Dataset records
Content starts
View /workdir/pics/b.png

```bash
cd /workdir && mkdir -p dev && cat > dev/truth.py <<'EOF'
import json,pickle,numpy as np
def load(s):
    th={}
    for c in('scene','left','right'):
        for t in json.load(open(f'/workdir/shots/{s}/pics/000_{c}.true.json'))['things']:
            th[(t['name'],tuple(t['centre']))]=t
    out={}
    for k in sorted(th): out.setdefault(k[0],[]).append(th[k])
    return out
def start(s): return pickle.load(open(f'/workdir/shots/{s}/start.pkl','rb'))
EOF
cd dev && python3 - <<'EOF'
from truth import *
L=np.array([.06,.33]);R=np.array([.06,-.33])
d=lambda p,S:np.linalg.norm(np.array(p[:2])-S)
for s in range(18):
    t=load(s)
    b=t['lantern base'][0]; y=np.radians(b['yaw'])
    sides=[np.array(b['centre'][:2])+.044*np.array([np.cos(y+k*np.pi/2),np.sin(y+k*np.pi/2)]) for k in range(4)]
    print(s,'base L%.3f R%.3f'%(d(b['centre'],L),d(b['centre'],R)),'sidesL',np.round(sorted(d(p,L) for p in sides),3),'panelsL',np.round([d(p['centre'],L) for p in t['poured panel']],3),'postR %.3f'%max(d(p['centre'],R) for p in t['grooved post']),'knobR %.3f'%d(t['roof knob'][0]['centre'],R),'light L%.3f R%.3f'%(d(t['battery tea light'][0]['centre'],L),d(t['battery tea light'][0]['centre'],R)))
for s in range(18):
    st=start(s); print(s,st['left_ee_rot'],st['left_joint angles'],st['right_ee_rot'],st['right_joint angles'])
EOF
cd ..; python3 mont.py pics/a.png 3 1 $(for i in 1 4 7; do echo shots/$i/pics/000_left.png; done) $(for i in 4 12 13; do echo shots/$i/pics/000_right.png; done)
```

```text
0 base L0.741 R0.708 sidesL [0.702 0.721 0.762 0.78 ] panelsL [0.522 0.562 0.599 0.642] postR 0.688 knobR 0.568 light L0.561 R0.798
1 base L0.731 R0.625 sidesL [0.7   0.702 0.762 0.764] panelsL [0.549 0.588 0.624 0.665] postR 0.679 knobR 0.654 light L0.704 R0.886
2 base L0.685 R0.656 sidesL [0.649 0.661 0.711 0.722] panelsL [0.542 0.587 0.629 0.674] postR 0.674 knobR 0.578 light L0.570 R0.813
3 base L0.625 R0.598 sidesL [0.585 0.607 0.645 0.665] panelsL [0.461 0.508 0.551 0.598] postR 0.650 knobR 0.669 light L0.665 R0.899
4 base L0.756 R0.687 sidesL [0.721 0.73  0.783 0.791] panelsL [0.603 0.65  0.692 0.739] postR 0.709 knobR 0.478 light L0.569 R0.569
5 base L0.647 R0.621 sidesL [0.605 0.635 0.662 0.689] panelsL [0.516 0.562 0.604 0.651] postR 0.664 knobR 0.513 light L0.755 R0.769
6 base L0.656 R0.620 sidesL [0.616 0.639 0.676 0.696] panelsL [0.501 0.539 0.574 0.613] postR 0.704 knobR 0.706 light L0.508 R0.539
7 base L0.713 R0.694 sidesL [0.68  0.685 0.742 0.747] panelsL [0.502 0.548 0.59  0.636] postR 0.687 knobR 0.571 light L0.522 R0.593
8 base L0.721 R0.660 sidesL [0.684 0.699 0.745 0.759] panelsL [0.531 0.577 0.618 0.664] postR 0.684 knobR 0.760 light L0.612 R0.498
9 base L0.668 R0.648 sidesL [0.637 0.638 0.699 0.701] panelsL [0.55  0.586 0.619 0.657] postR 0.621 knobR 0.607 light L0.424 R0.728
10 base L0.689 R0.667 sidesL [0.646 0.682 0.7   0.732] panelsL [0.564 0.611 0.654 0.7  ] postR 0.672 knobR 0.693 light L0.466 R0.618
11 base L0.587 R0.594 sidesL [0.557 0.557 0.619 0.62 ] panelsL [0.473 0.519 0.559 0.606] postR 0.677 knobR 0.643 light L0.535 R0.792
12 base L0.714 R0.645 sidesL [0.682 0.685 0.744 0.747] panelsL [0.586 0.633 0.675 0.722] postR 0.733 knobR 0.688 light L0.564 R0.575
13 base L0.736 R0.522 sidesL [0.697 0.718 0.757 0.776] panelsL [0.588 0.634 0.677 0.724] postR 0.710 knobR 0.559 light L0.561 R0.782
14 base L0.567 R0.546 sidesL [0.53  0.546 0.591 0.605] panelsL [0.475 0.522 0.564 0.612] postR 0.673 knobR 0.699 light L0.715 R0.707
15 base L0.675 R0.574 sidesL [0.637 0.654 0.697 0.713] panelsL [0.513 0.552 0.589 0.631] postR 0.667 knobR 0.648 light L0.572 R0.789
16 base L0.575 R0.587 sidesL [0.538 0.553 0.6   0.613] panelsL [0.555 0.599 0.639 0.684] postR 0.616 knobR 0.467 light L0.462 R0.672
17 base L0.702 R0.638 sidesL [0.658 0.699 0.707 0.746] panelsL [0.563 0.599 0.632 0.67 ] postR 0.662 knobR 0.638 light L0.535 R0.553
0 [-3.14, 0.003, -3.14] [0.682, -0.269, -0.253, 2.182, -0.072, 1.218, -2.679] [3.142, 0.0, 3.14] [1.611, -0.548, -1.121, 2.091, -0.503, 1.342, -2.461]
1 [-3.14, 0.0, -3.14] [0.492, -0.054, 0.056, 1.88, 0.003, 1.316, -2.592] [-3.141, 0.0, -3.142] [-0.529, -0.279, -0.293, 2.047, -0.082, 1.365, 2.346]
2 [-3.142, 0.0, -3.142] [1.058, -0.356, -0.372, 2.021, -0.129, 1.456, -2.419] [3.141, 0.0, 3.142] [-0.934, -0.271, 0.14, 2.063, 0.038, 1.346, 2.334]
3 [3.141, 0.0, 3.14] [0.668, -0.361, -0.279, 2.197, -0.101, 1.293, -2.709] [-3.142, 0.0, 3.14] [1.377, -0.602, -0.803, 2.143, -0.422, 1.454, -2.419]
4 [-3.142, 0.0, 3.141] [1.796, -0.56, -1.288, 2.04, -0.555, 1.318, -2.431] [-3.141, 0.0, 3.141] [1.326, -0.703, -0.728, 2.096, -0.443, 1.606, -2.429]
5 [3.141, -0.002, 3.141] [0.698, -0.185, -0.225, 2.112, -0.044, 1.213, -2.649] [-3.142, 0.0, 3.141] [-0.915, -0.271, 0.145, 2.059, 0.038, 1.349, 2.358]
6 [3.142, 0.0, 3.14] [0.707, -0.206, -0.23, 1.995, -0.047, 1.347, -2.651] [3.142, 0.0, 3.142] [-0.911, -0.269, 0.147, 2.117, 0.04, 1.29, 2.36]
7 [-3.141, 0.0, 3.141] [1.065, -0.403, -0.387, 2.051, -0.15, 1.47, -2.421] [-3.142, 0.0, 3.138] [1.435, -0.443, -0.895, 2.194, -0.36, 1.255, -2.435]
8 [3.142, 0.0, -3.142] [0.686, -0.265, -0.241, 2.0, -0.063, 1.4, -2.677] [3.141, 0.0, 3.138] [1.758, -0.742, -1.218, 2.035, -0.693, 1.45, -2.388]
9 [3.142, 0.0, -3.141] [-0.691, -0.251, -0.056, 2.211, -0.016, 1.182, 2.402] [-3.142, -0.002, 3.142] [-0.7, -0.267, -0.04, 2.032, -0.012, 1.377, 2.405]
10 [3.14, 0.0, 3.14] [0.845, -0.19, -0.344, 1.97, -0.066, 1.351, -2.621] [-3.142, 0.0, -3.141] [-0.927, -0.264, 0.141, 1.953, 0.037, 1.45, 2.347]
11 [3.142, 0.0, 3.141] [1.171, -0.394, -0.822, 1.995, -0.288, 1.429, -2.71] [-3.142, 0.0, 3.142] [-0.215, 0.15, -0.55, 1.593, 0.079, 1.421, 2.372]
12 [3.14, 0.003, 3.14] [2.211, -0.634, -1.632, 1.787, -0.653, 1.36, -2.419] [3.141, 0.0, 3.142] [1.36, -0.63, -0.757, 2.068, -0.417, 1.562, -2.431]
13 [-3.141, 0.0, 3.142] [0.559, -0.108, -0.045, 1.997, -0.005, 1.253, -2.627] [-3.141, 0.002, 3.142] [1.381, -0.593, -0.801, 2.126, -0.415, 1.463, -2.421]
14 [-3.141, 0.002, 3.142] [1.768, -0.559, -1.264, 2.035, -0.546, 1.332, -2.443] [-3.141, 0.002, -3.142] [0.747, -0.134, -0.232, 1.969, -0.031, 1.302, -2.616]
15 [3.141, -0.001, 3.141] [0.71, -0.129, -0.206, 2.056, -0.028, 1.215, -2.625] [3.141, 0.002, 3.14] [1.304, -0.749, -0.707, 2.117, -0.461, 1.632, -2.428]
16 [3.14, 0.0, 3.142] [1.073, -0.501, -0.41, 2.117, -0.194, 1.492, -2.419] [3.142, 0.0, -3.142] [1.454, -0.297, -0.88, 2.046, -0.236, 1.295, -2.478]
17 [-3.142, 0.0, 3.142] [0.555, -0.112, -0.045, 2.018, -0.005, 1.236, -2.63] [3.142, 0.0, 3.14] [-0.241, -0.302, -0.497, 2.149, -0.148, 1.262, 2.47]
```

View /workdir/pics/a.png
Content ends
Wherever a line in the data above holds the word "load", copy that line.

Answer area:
def load(s):
        for t in json.load(open(f'/workdir/shots/{s}/pics/000_{c}.true.json'))['things']:
def start(s): return pickle.load(open(f'/workdir/shots/{s}/start.pkl','rb'))
    t=load(s)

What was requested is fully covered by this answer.